A few roles were quite over-acted, Friar Laurence among them. The blatant (and futile) try to fleshen out Lord Capulet’s character by giving him a heartrendering song about his jealously guarded oh so well loved daughter made me want to gag. It was of no consequence to the story, not exactly Shakespearean and I don't really needed to see Lord Capulet sobbing on his knees from emotion.

The staging of one scene was, in my opinion very much off, namely Tybalt's death at the hands of Romeo. After Mercutio's gratuitous death throes (Tybalt was amusingly non-butch, panicky, and shocked at having *killed* Mercutio), Romeo got up, took the knife/dagger from the floor, ran up to Tybalt, casually stabbed him in the back (forget honour, manliness and the duel), then turned around and started to lament what he'd done. If that wasn't the death sentence for anything remotely Shakespearean...

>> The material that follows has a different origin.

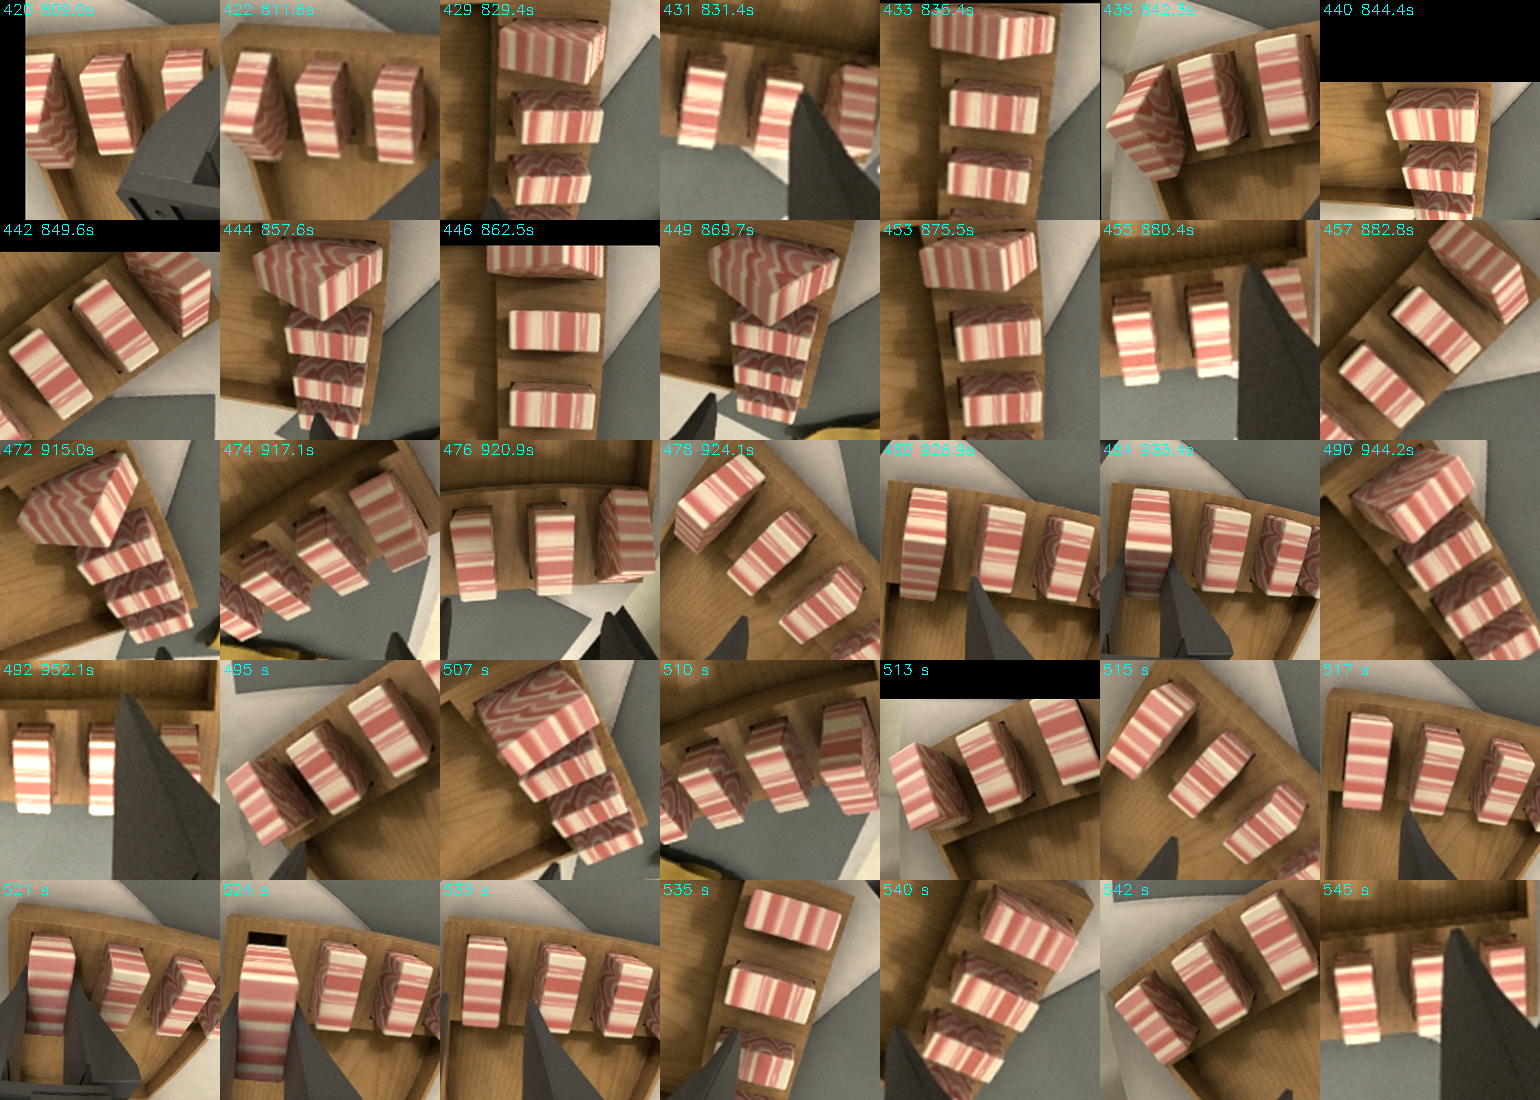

I also don’t see why women were reduced to pretty things standing about on stage and throwing themselves at whatever dead men were on stage, screaming like banshees or turning up in spotlighted fight/pseudo-rape scenes. It was nice that the musical began and ended with Lady Capulet and Lady Montague expressing their feelings in song. They were the ones to make peace, Lord Capulet just stood there, the Prince didn’t even turn up in the end scene (I didn’t see him at least).

The musical lives off the colours, the impressive scenery and generally the staging. The cast couldn’t be much better due to the lack of concise plot, character development, lyrics and memorable music. As the screaming of the teenage fangirls indicated, however, as long as enough reasonably attractive young men are on stage and the musical’s called the ‘greated love story ever’, such concerns don't need to be mulled over.

To, once again quote the Presse: “In the musical version, Shakespeare’s dramatic love story became a loud spectacular with an overpowering stage show, but without poetic sensibility” (1). I couldn't agree more.

(1) Presse, 26 February 2005, page 35; review by Isabella Wallnoefer.